L’entreprise fait honneur à l’esprit sportif de Tim Horton, notamment à travers le programme Timbits Minor Sports. Chaque année, Tim Hortons parraine des milliers d’enfants âgés de quatre à huit ans à travers le Canada et les États-Unis pour leur offrir la chance de pratiquer un sport, qu’il s’agisse du soccer, du baseball ou, bien entendu, du hockey.

Records et reconnaissance

Si l’héritage le mieux connu de Tim Horton demeure sa chaîne de cafés, on se souvient aussi de son importante contribution aux Maple Leafs de Toronto durant sa carrière de près de 20 ans au sein de l’équipe. Il demeure pour beaucoup l’un des joueurs les plus forts de son sport. En 1 446 parties en saison régulière dans la LNH, Tim Horton marque 115 buts, récolte 403 aides et accumule 1 611 minutes de pénalité.

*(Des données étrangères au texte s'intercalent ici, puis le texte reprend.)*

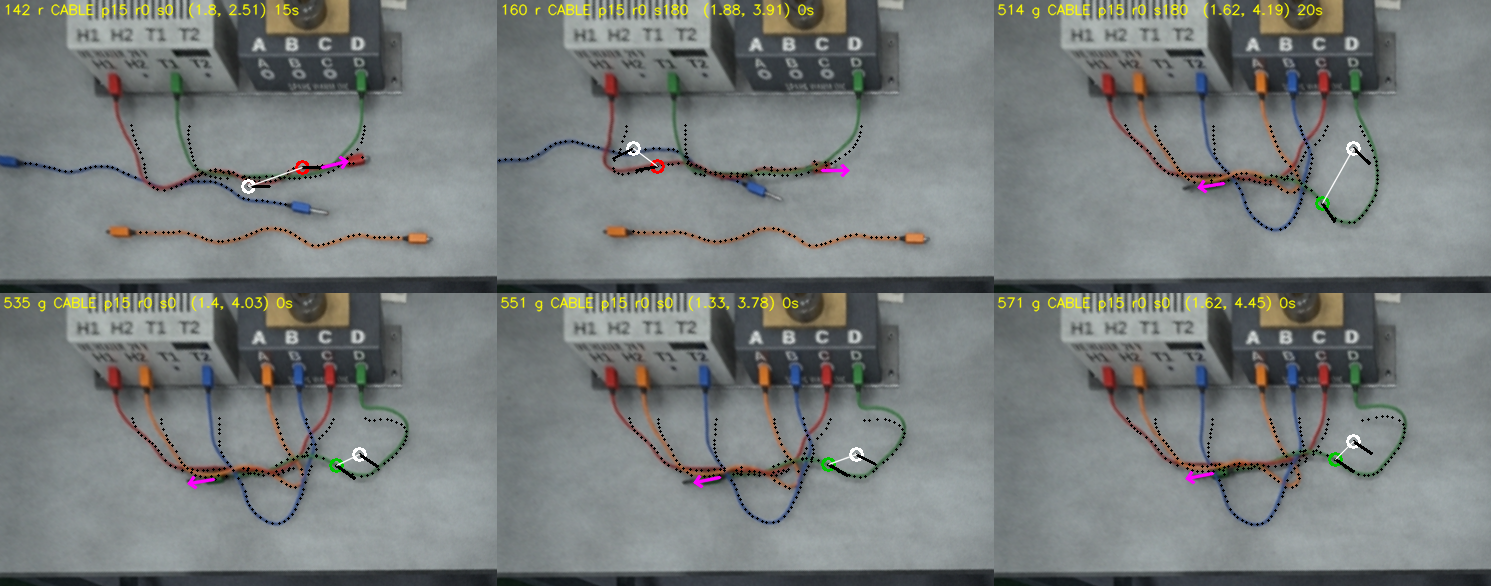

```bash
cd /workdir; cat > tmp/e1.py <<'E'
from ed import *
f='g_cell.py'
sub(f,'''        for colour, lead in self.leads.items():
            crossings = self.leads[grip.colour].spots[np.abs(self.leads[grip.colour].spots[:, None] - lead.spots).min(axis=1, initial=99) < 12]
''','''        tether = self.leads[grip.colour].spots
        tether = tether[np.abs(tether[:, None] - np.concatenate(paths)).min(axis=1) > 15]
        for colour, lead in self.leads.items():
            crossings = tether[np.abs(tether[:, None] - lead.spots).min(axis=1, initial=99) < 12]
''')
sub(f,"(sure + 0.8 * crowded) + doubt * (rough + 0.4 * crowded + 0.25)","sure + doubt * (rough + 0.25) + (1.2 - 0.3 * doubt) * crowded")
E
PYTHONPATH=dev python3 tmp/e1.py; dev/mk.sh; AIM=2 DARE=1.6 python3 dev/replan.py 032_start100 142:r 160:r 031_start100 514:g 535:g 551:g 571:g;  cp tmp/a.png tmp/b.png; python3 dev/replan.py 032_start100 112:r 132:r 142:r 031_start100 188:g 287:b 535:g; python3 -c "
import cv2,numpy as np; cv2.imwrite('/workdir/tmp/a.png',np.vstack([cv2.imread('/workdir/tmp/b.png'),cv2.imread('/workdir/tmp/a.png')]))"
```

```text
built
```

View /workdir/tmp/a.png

Au cours de sa carrière, Tim Horton fait partie de quatre équipes gagnantes de la Coupe Stanley, est choisi pour faire partie de la première et la deuxième équipe des étoiles de la Ligue nationale de hockey à trois reprises pour chacune, et reçoit en 1969 la Coupe Mémorial JP Bickell. En 1977, il est introduit au Temple de la renommée du hockey de manière posthume. Au cours de la saison 1995-1996, les Sabres de Buffalo retirent le chandail no 2 de Tim Horton; les Maple Leafs honorent aussi le no 7, qu’il a porté pendant ses années à Toronto. En 1995, il est choisi parmi les joueurs de l’équipe étoile toutes époques confondues chez les Maple Leafs. Sa ville natale de Cochrane rend hommage à Tim Horton en fondant un musée à son honneur, qui fait désormais partie du Tim Horton Events Centre.

Le 3 octobre 2014, Postes Canada imprime une collection de timbres, hommage à six défenseurs légendaires de l’époque des six équipes originales de la Ligue nationale de hockey (1942-1967) : Tim Horton y figure aux côtés de Bobby Orr, Pierre Pilote, Red Kelly, Doug Harvey et Harry Howell.